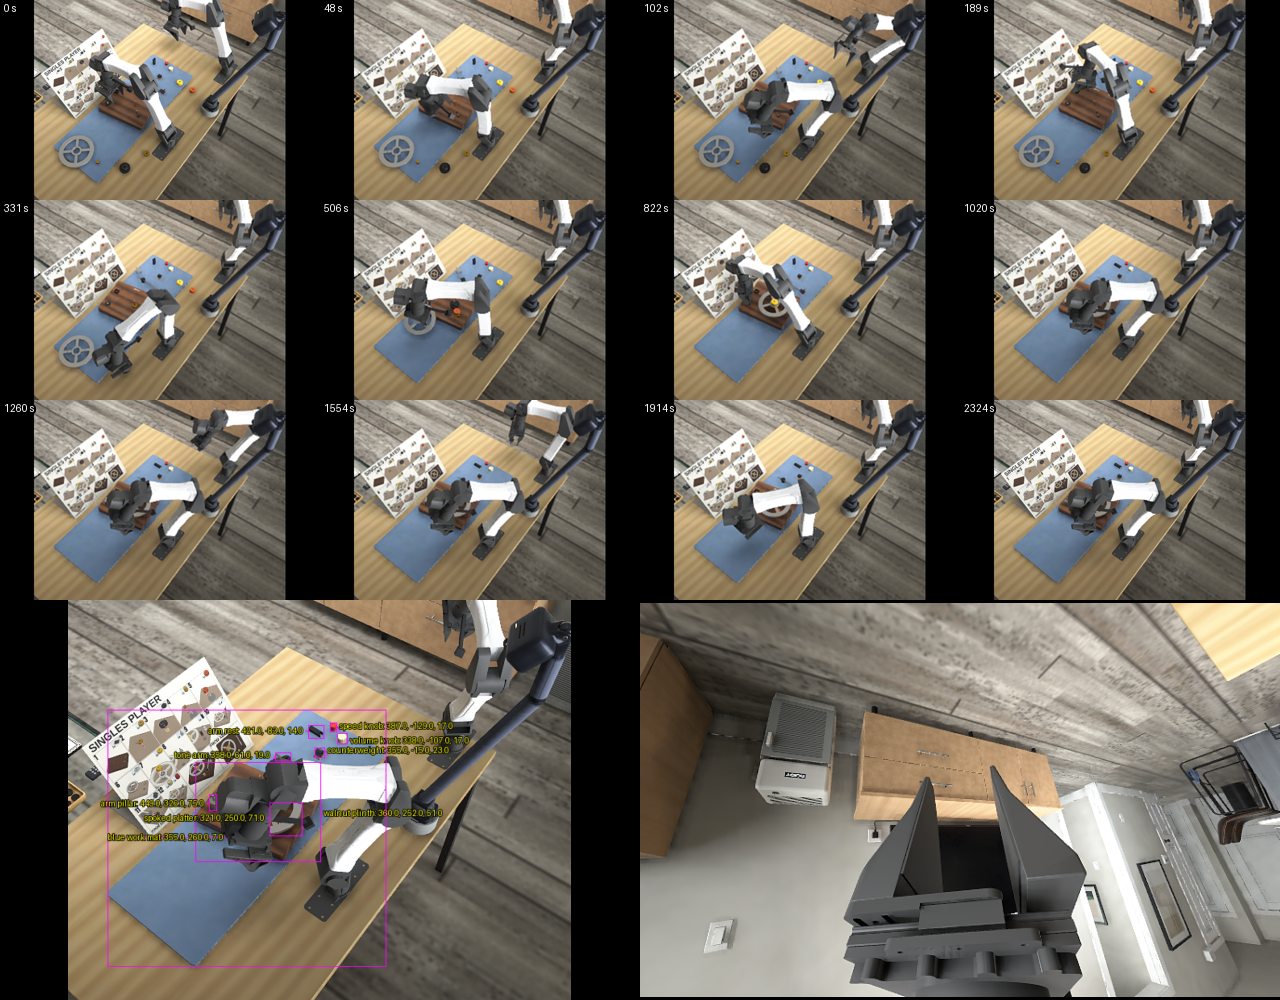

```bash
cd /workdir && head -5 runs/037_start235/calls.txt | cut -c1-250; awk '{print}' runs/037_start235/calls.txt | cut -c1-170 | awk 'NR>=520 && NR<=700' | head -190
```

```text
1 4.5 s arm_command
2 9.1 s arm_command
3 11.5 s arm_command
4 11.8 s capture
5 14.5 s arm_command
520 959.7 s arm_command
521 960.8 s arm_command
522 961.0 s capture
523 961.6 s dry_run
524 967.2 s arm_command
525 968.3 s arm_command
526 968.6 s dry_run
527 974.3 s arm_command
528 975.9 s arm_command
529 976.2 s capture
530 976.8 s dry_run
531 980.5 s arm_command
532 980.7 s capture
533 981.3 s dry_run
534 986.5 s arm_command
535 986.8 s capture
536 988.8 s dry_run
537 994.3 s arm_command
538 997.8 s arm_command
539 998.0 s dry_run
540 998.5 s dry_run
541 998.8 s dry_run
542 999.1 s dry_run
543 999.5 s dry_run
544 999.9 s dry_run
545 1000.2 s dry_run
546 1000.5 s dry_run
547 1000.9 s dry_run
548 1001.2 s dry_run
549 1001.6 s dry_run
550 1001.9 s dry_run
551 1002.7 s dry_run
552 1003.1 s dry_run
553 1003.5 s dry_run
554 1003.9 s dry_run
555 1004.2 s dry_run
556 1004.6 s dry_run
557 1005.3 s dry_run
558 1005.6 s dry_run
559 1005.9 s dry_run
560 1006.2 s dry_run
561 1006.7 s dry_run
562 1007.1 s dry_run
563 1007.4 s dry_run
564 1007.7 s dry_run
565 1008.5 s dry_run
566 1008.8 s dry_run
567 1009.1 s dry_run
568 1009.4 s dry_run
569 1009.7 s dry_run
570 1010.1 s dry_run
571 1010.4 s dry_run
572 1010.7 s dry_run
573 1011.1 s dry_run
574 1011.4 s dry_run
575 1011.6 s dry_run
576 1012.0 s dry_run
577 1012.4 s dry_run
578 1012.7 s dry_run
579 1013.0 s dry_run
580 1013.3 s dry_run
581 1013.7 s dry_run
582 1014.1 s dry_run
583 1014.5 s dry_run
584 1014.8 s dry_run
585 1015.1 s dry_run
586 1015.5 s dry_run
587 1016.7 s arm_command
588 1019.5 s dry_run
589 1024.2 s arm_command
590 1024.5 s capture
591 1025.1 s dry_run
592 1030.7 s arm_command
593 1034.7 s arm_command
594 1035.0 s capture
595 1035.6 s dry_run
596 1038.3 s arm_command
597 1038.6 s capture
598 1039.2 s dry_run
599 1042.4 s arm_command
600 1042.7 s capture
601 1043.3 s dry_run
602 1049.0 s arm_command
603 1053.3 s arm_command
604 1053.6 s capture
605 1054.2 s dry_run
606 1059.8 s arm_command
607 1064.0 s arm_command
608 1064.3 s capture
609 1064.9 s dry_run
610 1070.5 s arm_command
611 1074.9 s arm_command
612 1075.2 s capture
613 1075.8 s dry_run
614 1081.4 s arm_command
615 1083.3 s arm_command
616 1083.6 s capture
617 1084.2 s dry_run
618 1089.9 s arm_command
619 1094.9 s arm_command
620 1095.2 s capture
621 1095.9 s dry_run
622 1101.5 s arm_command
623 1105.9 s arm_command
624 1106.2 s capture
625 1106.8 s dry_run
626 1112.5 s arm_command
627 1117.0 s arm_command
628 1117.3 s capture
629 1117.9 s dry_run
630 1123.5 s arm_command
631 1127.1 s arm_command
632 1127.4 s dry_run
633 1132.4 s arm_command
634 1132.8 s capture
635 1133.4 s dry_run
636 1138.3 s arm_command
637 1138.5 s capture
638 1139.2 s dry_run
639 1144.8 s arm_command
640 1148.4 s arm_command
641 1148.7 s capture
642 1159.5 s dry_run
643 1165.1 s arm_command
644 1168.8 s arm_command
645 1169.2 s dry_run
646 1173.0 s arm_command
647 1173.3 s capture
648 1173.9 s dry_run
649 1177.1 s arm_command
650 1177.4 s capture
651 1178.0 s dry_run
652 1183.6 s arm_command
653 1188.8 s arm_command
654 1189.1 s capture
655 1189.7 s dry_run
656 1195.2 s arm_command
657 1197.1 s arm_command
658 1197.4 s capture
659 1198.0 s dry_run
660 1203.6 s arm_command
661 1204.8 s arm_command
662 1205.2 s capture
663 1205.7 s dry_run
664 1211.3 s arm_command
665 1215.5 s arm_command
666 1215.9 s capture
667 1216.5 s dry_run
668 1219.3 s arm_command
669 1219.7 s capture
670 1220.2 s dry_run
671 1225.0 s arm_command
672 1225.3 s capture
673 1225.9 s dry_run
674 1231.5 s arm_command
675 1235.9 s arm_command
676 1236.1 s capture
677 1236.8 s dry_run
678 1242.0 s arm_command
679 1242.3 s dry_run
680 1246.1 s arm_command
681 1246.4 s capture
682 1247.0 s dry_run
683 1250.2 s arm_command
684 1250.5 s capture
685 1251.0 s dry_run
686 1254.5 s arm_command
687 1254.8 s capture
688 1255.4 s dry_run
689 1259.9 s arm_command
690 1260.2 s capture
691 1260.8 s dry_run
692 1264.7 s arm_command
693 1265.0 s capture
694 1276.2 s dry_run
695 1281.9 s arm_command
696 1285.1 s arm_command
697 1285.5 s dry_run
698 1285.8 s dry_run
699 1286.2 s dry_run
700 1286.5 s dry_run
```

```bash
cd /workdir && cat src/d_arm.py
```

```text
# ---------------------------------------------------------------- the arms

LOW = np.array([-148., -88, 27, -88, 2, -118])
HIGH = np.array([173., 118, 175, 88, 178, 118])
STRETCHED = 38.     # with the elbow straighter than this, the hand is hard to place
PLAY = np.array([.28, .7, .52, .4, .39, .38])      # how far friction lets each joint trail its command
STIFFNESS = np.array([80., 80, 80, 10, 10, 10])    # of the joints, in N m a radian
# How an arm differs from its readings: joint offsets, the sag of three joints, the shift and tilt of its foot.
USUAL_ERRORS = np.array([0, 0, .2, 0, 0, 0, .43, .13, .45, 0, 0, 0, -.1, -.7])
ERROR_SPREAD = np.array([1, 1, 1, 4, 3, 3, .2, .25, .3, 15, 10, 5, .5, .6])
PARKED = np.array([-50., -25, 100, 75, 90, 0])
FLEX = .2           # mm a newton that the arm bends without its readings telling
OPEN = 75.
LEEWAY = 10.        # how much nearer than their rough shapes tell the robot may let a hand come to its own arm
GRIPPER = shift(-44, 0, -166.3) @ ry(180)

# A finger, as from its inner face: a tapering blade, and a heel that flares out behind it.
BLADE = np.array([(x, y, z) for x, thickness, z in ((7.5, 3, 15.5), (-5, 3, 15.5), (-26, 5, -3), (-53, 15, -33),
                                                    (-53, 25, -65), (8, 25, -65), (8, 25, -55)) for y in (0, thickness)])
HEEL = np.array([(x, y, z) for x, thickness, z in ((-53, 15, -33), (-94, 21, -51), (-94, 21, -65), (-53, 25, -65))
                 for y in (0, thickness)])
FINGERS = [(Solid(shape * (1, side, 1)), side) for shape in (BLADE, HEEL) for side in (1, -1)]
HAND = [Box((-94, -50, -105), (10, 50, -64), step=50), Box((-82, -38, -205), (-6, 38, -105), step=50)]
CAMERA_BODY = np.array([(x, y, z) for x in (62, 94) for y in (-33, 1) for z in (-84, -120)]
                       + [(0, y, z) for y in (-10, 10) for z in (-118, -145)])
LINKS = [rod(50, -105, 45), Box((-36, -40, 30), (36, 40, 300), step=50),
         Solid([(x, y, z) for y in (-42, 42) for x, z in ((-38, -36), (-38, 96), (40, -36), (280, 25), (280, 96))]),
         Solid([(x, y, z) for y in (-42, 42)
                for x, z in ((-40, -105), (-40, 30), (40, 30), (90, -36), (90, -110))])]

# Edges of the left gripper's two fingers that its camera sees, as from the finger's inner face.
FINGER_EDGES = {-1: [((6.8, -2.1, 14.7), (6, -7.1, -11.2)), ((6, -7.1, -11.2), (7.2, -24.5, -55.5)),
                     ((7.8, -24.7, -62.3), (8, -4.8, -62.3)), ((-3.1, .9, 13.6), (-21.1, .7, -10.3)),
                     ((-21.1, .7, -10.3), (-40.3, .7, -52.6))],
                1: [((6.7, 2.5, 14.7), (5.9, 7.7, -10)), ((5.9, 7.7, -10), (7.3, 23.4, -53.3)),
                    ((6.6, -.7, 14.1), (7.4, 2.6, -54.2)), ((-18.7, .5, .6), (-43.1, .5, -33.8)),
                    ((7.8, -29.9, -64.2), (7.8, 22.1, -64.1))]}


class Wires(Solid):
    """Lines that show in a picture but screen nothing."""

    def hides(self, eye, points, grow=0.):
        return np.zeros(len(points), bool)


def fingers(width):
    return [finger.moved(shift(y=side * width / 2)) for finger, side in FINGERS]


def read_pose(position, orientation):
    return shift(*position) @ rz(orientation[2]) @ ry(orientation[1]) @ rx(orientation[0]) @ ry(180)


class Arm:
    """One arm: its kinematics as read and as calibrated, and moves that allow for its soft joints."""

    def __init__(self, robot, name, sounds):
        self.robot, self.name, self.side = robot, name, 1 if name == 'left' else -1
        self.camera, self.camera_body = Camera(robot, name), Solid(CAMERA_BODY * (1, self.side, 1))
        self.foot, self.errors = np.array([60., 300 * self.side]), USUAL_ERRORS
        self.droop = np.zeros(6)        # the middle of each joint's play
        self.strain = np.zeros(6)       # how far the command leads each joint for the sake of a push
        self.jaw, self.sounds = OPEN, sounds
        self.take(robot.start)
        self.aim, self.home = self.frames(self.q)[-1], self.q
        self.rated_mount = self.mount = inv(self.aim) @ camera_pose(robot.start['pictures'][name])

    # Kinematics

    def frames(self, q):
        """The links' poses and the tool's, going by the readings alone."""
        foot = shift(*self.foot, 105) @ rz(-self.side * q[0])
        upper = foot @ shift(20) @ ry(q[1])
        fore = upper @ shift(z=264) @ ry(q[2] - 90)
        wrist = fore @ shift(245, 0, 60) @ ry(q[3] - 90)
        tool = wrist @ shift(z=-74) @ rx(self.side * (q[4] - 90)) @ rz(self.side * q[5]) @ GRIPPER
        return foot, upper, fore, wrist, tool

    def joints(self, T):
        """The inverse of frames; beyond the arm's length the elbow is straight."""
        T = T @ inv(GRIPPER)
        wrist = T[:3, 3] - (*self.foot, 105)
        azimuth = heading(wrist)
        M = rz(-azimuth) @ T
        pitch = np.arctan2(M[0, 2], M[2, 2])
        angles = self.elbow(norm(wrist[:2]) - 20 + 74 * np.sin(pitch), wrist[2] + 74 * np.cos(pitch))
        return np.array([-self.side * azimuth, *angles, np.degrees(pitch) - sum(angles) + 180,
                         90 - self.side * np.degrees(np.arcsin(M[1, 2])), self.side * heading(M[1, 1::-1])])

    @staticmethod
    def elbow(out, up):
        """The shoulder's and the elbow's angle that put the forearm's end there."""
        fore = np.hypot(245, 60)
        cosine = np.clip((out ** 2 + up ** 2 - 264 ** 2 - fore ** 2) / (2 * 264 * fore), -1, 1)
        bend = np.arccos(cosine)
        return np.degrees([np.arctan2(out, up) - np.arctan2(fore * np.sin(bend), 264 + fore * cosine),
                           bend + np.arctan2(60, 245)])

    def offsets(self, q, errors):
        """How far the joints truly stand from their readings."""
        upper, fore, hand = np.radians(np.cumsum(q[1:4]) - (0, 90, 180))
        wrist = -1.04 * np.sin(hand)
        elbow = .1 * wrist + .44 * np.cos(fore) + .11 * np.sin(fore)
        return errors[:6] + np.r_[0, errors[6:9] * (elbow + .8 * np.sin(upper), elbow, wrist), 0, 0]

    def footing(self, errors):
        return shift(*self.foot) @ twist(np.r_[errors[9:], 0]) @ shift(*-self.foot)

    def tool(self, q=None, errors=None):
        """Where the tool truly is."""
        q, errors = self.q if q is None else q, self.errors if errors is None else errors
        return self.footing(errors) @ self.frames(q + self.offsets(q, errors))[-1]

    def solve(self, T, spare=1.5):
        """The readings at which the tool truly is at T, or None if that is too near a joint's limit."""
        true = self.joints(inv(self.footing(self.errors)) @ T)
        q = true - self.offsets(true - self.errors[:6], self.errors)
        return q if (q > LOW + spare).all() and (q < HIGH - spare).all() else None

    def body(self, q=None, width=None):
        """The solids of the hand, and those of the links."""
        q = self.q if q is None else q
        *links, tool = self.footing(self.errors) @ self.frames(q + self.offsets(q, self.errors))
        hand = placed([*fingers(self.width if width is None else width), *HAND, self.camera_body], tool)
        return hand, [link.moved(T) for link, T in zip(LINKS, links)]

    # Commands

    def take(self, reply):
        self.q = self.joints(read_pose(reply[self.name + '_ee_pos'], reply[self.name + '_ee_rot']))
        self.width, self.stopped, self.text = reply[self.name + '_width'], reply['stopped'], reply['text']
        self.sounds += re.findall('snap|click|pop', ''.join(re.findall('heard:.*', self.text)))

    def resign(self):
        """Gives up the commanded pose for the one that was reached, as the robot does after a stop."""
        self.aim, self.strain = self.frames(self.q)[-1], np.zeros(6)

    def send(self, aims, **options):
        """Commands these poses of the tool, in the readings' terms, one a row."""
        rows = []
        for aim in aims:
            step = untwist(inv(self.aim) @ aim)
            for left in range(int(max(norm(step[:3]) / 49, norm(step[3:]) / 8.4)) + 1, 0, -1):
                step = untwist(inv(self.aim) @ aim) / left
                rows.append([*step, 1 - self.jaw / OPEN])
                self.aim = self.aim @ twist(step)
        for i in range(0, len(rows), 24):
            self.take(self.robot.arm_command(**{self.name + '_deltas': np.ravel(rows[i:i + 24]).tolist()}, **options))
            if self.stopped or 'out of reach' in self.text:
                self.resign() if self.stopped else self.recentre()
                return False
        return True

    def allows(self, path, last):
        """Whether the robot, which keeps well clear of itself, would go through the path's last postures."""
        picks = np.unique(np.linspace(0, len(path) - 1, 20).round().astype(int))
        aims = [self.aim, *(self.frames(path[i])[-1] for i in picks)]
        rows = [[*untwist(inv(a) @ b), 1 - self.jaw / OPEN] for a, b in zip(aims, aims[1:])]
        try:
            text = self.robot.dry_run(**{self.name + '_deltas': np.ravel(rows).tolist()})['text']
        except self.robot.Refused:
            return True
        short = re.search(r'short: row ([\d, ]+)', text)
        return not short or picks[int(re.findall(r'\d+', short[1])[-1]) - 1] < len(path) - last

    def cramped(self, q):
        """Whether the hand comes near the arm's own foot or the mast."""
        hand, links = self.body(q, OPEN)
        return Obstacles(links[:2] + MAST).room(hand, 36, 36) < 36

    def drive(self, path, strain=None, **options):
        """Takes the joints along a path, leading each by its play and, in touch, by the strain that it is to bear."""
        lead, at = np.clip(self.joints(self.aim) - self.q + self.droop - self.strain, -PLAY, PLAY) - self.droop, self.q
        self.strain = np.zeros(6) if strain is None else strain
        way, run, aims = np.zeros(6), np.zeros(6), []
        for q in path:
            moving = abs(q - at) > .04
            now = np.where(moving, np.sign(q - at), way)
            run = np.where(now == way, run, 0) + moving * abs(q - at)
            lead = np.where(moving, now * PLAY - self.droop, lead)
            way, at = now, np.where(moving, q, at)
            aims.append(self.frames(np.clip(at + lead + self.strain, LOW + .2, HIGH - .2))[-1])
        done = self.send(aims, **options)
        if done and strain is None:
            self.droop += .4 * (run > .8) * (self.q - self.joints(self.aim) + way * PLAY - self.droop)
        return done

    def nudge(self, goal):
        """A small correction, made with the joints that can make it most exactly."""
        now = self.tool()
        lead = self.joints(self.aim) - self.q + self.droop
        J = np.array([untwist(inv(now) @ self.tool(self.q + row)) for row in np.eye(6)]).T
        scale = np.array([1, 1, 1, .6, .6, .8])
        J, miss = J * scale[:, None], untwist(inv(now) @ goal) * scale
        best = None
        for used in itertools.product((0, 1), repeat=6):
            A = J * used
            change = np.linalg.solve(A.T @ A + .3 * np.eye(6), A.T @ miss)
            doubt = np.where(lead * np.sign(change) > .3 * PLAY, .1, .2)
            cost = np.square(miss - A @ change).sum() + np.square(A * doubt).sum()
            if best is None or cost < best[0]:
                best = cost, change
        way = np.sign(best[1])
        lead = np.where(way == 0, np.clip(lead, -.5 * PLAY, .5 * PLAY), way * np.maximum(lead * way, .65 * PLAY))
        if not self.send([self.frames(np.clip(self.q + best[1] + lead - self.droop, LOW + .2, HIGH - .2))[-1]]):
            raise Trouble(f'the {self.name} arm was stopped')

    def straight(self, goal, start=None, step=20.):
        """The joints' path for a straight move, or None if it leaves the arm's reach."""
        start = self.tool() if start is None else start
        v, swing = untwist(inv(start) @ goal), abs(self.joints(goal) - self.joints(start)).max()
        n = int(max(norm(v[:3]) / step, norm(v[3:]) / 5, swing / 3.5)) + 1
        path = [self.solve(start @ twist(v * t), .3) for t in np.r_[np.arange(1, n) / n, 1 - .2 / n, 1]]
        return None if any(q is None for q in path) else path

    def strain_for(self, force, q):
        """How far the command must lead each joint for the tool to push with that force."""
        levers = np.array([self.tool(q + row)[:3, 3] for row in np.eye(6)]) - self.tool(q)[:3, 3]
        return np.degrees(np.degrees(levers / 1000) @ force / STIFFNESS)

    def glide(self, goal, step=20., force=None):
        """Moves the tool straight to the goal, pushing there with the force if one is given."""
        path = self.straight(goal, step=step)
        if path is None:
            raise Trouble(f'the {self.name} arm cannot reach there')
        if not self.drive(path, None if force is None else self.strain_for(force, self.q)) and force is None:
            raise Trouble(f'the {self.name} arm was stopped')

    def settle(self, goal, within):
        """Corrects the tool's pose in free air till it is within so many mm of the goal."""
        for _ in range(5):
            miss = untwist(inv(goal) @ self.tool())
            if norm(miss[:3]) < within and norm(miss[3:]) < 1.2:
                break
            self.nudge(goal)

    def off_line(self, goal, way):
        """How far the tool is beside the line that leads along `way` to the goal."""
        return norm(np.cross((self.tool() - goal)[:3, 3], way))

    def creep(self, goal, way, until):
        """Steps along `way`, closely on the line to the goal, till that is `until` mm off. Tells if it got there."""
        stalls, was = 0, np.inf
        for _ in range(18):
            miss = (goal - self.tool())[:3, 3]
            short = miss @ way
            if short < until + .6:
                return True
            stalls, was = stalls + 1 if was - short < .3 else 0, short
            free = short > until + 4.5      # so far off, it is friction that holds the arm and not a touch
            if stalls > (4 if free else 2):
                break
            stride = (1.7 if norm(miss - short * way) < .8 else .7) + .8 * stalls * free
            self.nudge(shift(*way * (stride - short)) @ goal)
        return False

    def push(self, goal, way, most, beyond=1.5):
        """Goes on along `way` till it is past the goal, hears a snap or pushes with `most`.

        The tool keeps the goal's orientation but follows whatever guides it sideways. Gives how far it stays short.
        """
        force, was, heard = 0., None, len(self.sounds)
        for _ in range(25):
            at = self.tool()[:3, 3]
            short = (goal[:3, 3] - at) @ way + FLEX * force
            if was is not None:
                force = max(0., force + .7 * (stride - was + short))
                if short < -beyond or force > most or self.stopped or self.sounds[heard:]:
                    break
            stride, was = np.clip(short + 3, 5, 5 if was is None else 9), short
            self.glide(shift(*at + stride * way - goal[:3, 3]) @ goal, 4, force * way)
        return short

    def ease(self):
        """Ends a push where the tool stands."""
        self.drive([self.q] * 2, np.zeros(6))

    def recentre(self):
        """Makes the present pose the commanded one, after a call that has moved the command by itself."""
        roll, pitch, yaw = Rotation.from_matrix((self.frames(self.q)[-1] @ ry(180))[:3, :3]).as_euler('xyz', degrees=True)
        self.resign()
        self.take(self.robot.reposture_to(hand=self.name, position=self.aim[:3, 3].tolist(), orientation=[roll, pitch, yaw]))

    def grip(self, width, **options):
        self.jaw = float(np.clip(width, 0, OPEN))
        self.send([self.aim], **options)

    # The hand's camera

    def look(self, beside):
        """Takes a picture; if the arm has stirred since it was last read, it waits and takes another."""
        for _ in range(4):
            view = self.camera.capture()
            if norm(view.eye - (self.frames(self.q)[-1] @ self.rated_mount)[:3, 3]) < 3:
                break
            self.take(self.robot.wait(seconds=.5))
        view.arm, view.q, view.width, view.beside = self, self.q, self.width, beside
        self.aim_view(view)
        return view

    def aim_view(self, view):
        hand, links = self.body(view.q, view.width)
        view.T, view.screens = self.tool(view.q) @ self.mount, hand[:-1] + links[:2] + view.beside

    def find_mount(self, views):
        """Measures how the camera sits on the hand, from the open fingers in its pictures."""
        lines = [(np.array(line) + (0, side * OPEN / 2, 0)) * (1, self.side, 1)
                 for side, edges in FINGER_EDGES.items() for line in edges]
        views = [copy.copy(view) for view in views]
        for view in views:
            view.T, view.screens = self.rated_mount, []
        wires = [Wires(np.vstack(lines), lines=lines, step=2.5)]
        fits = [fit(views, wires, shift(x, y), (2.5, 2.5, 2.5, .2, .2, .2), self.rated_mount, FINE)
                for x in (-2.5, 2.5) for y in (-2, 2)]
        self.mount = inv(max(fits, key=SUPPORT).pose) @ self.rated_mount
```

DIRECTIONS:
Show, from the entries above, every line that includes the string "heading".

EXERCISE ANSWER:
        azimuth = heading(wrist)
                         90 - self.side * np.degrees(np.arcsin(M[1, 2])), self.side * heading(M[1, 1::-1])])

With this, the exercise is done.